We threaded our way toward Karel’s.

“How many years has it been?” Litzi asked as I pressed the button for his apartment.

“Forty. We moved the year after the Russians rolled in. Haven’t seen him since.”

The buzzer sounded. No sooner had we pushed through the entrance than a door rattled open two stories above. A shaggy head loomed above the railing, and a big voice boomed down the stairwell.

“My friend Bill! You are most welcome!”

I laughed appreciatively.
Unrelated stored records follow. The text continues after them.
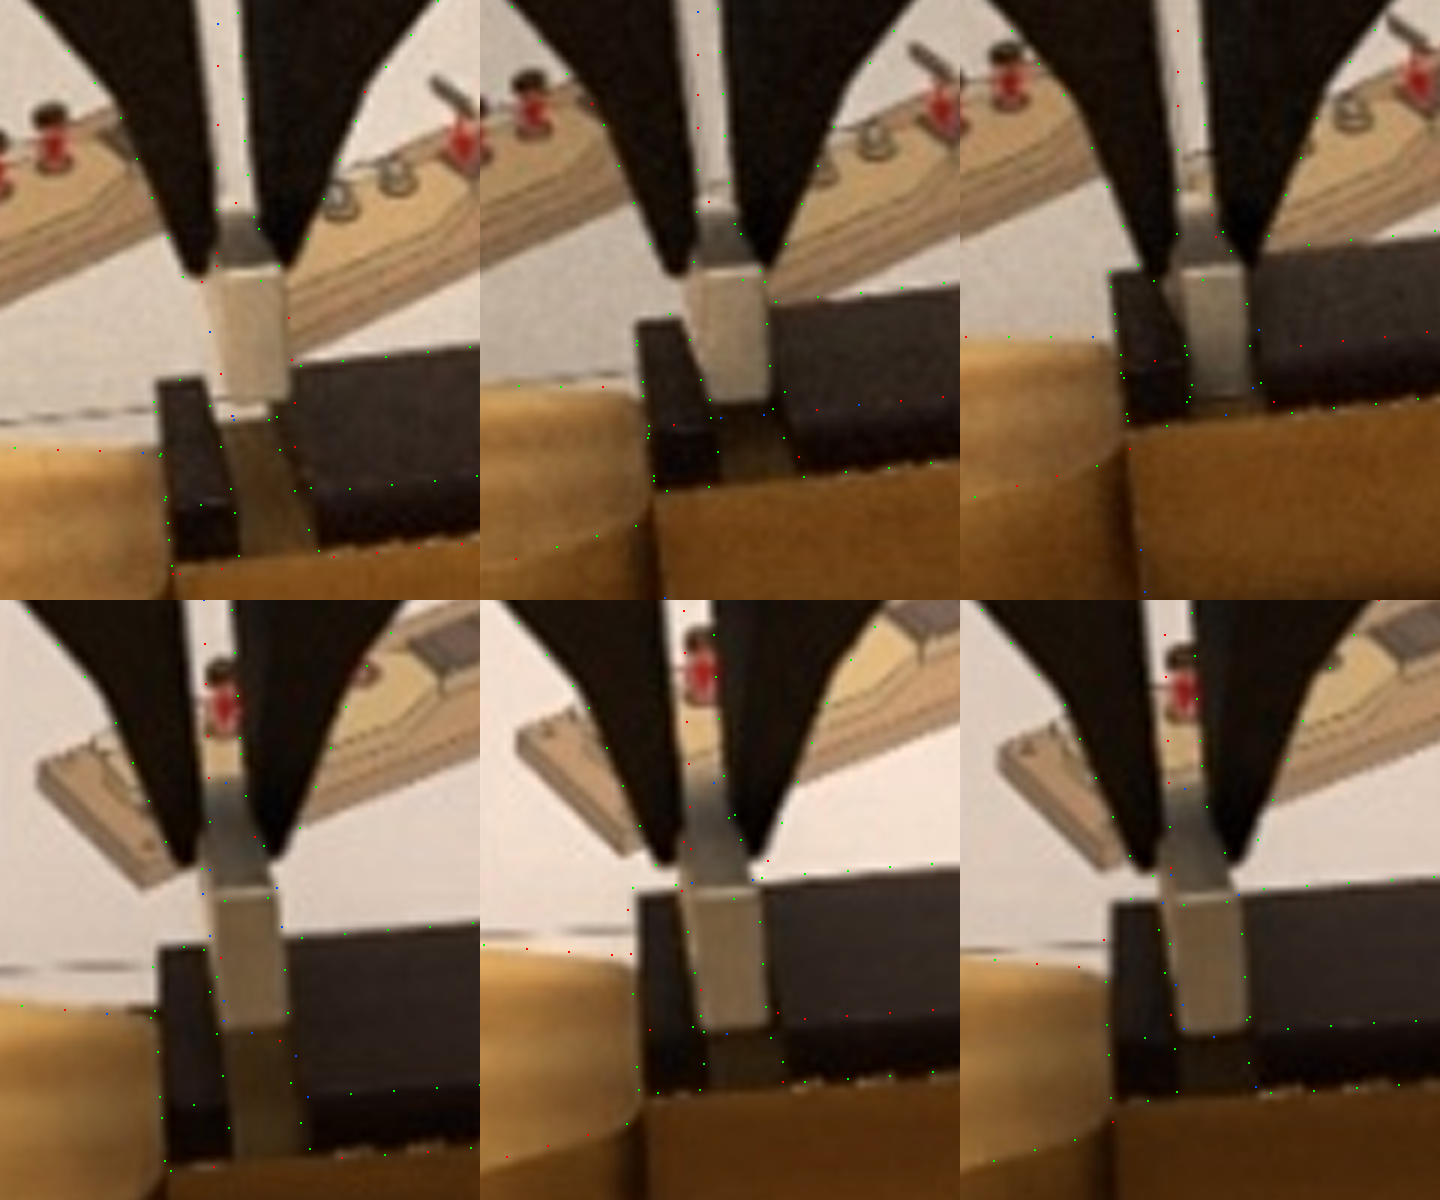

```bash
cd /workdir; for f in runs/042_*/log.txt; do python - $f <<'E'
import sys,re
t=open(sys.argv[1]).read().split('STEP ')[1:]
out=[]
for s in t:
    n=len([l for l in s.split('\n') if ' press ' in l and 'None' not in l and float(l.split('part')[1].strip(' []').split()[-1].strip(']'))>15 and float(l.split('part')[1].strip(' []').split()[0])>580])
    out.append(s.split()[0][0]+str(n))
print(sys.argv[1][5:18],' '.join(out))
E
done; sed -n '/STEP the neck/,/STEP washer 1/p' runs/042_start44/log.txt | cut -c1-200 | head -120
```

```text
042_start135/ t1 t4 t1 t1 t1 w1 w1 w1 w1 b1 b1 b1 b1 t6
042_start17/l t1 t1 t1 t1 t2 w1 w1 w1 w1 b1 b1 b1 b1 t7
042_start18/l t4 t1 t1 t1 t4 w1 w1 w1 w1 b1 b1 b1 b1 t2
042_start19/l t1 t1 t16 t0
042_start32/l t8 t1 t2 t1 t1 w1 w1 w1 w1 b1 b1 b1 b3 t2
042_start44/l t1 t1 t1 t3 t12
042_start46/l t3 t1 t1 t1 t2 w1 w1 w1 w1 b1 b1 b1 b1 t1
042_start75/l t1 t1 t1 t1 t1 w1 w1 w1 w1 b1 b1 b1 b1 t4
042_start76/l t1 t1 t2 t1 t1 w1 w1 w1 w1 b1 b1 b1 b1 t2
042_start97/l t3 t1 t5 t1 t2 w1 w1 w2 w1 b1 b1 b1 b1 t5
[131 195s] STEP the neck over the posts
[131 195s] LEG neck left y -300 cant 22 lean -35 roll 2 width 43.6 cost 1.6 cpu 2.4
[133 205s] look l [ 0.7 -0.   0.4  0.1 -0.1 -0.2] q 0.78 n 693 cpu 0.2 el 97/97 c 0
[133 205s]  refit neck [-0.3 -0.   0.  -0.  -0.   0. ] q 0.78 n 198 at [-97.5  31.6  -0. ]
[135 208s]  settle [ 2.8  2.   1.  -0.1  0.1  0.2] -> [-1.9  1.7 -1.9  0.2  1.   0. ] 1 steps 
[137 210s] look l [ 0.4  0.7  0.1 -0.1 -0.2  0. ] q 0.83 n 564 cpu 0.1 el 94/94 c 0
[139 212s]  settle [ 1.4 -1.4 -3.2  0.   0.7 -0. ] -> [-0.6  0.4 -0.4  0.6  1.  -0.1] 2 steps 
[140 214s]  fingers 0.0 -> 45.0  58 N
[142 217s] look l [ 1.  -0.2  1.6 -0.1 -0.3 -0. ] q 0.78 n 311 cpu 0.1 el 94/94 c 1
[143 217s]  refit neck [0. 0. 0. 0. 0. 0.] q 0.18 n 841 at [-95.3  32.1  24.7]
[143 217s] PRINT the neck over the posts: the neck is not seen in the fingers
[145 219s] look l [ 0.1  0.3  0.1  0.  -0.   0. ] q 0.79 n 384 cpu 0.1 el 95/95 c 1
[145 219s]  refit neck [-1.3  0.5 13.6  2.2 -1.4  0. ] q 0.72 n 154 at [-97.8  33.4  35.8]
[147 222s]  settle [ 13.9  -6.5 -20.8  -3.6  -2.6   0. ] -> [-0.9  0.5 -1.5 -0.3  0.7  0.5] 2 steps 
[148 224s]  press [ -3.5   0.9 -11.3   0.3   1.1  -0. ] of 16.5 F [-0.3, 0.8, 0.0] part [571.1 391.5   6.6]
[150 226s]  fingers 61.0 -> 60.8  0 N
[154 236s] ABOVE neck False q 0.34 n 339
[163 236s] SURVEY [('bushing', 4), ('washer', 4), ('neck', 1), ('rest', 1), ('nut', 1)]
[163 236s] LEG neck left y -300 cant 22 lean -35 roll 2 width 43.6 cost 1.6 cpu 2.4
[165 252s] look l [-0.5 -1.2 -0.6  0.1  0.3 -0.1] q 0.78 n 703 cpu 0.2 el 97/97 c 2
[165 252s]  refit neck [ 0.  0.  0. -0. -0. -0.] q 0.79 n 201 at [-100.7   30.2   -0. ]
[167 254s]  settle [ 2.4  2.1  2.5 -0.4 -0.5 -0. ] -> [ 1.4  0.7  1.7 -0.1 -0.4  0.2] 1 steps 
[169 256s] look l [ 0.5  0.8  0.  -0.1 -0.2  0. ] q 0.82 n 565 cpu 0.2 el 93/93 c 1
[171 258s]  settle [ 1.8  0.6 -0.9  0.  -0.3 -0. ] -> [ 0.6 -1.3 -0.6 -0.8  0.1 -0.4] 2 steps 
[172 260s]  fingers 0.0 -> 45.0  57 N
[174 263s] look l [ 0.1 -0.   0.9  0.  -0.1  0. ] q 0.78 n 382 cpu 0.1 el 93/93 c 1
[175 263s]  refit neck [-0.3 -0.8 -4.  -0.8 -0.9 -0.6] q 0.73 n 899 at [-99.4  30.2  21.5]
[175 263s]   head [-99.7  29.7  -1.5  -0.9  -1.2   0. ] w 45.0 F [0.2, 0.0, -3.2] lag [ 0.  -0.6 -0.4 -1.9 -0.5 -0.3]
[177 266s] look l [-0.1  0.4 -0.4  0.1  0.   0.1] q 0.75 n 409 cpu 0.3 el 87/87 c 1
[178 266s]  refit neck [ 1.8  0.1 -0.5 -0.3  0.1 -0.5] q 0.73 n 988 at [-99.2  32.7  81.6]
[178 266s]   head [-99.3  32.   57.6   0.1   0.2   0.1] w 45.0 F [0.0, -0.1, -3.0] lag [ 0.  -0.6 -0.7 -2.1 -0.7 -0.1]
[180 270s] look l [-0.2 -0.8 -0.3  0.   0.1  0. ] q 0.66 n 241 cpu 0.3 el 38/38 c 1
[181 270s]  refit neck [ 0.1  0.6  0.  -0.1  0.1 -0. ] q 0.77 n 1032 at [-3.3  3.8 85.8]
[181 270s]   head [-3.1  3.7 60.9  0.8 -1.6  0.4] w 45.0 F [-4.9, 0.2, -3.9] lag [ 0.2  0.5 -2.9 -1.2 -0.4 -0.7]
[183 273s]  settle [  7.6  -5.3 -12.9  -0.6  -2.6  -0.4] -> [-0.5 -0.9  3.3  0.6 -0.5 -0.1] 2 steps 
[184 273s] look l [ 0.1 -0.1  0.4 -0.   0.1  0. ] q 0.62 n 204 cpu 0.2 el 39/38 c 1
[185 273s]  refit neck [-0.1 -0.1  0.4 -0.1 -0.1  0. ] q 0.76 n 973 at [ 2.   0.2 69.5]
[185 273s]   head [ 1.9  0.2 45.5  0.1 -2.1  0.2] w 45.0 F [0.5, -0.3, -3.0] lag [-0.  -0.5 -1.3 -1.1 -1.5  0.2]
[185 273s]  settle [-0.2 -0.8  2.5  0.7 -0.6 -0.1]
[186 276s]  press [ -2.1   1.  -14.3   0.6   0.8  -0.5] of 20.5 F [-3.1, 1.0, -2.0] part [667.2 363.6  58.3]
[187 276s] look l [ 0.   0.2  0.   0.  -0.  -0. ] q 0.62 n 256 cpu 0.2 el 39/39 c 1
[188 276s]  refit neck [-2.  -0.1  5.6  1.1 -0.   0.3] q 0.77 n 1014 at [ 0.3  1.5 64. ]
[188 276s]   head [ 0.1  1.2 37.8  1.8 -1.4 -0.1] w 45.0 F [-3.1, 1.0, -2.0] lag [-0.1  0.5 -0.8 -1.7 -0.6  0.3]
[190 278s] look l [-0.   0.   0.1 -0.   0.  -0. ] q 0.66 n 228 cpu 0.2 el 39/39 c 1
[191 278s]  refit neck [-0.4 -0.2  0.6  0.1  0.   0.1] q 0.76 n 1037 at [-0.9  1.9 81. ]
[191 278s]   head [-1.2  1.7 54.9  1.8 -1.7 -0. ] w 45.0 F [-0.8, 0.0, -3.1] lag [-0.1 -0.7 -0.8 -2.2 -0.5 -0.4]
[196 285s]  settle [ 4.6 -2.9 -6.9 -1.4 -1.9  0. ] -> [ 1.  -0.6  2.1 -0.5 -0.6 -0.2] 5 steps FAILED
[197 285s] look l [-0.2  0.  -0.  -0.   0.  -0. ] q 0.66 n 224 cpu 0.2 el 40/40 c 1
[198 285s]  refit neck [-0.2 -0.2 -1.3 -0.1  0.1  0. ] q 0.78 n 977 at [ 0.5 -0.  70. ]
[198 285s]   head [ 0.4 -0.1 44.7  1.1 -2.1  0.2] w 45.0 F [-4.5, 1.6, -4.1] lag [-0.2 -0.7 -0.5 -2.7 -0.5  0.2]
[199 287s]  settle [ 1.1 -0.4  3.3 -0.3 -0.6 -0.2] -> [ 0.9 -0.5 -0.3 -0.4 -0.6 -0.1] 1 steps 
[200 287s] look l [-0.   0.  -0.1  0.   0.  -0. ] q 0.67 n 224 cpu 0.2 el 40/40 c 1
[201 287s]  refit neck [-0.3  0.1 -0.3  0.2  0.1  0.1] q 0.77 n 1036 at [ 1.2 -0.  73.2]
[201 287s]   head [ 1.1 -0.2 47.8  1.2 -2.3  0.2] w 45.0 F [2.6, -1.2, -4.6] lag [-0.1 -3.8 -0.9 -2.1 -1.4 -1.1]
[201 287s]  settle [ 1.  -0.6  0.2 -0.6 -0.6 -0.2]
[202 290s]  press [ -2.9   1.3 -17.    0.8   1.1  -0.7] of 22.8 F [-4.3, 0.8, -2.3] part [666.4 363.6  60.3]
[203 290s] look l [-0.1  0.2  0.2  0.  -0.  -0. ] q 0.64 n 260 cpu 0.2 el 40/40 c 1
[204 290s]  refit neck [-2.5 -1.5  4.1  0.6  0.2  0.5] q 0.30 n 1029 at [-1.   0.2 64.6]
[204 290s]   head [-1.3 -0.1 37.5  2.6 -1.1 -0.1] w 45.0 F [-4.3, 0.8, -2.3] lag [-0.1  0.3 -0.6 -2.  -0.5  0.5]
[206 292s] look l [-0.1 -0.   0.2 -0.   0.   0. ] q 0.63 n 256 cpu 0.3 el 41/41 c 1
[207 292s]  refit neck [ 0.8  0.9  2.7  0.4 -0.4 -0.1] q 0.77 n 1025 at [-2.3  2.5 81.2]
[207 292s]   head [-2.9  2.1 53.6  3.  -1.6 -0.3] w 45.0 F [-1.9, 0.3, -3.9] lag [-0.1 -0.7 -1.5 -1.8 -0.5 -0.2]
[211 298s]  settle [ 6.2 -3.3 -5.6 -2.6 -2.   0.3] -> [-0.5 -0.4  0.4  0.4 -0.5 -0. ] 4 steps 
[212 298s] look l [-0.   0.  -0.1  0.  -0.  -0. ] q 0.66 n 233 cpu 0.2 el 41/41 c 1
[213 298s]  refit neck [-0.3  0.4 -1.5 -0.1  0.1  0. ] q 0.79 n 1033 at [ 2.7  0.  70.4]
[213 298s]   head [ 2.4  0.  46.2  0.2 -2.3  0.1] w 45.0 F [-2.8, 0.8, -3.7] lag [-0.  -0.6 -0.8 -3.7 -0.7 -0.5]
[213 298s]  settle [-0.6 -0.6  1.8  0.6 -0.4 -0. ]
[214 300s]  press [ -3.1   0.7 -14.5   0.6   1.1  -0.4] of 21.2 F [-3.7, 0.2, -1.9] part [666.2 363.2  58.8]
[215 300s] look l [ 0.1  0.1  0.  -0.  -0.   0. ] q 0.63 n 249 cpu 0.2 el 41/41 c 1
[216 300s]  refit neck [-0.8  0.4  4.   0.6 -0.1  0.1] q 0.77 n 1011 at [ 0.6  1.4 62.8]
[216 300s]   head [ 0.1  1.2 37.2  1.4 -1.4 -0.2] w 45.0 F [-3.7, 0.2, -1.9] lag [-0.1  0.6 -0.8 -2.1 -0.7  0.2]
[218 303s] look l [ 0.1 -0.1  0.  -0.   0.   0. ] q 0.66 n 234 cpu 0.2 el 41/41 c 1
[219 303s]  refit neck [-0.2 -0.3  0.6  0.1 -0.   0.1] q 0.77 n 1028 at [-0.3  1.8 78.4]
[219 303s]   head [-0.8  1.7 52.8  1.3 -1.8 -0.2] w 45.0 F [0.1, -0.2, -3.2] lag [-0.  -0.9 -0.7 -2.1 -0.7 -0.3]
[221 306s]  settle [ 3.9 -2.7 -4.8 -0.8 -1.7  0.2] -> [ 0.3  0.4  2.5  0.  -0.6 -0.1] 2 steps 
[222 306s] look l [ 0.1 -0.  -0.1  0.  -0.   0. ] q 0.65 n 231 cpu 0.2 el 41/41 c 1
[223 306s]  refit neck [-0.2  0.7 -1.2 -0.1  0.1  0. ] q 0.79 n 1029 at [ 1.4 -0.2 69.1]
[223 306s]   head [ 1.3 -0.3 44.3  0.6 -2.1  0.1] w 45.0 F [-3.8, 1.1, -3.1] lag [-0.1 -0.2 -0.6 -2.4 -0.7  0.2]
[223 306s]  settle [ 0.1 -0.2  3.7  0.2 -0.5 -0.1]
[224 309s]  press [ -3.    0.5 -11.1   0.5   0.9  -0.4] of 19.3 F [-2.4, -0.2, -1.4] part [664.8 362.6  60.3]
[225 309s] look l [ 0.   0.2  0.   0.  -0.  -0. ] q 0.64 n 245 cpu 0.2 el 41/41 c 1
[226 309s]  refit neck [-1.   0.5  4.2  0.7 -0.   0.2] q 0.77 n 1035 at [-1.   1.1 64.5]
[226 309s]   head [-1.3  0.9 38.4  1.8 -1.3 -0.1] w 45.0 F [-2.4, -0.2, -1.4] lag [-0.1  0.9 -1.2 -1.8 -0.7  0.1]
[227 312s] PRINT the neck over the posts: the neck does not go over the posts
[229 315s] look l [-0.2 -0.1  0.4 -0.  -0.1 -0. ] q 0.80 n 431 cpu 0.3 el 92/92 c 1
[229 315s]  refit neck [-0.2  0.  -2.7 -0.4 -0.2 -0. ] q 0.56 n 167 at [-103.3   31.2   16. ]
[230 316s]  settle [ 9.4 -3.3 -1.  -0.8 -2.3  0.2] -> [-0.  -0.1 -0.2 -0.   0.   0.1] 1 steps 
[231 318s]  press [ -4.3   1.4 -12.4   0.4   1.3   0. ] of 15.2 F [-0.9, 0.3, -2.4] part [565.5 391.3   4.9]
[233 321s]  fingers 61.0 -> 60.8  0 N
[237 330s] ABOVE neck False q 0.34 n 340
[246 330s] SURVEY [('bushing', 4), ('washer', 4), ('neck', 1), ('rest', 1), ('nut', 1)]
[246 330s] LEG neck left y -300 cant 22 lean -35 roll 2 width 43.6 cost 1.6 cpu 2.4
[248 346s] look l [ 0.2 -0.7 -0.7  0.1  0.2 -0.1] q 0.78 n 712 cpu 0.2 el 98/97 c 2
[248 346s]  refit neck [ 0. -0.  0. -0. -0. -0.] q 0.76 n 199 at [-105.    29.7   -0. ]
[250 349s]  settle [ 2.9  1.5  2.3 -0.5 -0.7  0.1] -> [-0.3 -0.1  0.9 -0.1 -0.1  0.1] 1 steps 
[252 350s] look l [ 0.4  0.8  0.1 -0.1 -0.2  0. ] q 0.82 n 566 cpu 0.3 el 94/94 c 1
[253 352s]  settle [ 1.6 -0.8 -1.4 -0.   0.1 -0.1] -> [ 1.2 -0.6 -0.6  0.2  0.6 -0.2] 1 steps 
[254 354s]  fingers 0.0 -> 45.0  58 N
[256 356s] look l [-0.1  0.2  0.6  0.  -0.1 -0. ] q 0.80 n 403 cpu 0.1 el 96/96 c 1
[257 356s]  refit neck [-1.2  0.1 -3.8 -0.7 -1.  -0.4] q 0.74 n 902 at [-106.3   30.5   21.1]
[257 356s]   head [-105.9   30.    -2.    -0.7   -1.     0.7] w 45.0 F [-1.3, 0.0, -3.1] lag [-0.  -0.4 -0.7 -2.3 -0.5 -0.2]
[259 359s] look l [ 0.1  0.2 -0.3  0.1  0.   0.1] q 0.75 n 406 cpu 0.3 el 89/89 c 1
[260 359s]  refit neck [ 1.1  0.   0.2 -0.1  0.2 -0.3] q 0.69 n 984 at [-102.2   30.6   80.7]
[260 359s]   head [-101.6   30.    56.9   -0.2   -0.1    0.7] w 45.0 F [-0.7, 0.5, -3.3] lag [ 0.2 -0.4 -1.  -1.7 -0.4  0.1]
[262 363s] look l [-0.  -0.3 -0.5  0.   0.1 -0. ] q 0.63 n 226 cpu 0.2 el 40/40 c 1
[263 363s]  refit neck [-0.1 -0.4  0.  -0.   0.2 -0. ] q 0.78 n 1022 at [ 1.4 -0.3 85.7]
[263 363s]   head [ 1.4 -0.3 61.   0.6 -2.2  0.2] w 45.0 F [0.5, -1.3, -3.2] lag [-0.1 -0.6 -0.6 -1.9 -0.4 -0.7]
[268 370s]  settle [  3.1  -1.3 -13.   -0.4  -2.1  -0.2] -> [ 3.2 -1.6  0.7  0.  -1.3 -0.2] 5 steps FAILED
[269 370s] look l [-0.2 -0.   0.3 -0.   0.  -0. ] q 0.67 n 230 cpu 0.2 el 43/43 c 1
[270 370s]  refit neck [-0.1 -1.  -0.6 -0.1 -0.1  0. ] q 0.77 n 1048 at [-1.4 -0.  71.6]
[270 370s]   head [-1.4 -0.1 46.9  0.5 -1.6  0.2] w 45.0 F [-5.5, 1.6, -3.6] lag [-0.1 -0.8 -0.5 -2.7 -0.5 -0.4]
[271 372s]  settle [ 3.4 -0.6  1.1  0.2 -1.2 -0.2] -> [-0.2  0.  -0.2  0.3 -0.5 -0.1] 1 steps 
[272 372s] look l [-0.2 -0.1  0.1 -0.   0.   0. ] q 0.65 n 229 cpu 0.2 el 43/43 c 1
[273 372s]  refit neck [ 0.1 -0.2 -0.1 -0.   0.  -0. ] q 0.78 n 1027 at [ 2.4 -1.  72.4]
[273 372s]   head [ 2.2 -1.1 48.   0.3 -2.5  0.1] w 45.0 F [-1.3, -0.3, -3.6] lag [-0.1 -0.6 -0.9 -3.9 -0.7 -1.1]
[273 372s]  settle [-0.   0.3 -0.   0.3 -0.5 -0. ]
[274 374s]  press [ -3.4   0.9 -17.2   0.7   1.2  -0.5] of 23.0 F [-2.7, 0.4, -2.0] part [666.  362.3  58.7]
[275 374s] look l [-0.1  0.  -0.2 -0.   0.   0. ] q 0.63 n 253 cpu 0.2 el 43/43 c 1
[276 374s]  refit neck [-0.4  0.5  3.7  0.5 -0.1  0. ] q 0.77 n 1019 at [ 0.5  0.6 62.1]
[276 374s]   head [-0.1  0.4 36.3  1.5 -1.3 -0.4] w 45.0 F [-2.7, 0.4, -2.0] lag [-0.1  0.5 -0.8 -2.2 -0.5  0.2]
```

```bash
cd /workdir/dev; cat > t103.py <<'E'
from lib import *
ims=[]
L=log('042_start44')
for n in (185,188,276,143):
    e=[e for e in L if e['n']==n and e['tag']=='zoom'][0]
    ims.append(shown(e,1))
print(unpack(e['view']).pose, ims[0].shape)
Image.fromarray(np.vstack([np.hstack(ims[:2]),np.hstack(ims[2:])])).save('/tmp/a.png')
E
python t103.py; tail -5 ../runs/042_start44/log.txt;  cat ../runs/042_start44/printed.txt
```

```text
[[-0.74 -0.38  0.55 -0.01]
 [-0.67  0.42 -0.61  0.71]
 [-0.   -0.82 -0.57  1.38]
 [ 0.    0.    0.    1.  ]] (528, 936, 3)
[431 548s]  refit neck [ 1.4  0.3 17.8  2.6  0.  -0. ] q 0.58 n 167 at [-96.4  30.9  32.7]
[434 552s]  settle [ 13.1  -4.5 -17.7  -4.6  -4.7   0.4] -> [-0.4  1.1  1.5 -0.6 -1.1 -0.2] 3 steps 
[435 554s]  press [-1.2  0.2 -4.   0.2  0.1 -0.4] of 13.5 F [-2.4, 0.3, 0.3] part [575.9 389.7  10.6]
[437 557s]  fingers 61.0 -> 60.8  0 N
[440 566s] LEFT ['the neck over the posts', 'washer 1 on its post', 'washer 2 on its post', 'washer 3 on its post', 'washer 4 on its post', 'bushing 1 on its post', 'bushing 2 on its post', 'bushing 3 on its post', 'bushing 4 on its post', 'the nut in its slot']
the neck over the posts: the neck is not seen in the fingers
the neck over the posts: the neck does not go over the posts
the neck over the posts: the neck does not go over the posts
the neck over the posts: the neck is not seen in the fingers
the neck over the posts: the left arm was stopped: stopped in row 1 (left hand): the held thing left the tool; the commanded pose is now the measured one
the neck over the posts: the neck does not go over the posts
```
Litzi and I hustled up the steps to find him grinning hugely with his arms spread wide. Karel had grown into a woolly bear of a man. His brown-gray hair was clean but uncombed, in contrast to the Trotskyite beard that he’d trimmed to a point. He wore a folksy sweater of thick wool and a threadbare corduroy jacket that draped him like a horse blanket. His eyes were the same sparkling blue they’d been at age fourteen, with a gleam that said he was still up for anything.

I introduced Litzi and he ushered us inside. Books and magazines were everywhere. Dust coated the screen of a small rabbit-ear television that barely postdated our friendship. Abstract paintings covered every wall.

“First things first,” he said. He poured three amber shots of Becherovka, the local herbal liqueur, and passed them around.

“To Bill,” he said, raising his glass, “who taught me to sing like John Lennon, party like Keith Richards, and sneak around like James Bond.”

Litzi, who had never seen much of the Keith Richards side, seemed greatly amused. I grimaced at the medicinal bite of the Becherovka, but it released a flood of memory—two teen boys plotting their stratagems in alleyways and on riverbanks, with one eye out for parents and another for any available girl.

“To Karel,” I said, “who taught me to run like the great Zátopek. For a lap or two, anyway. And who helped engineer my first real kiss.”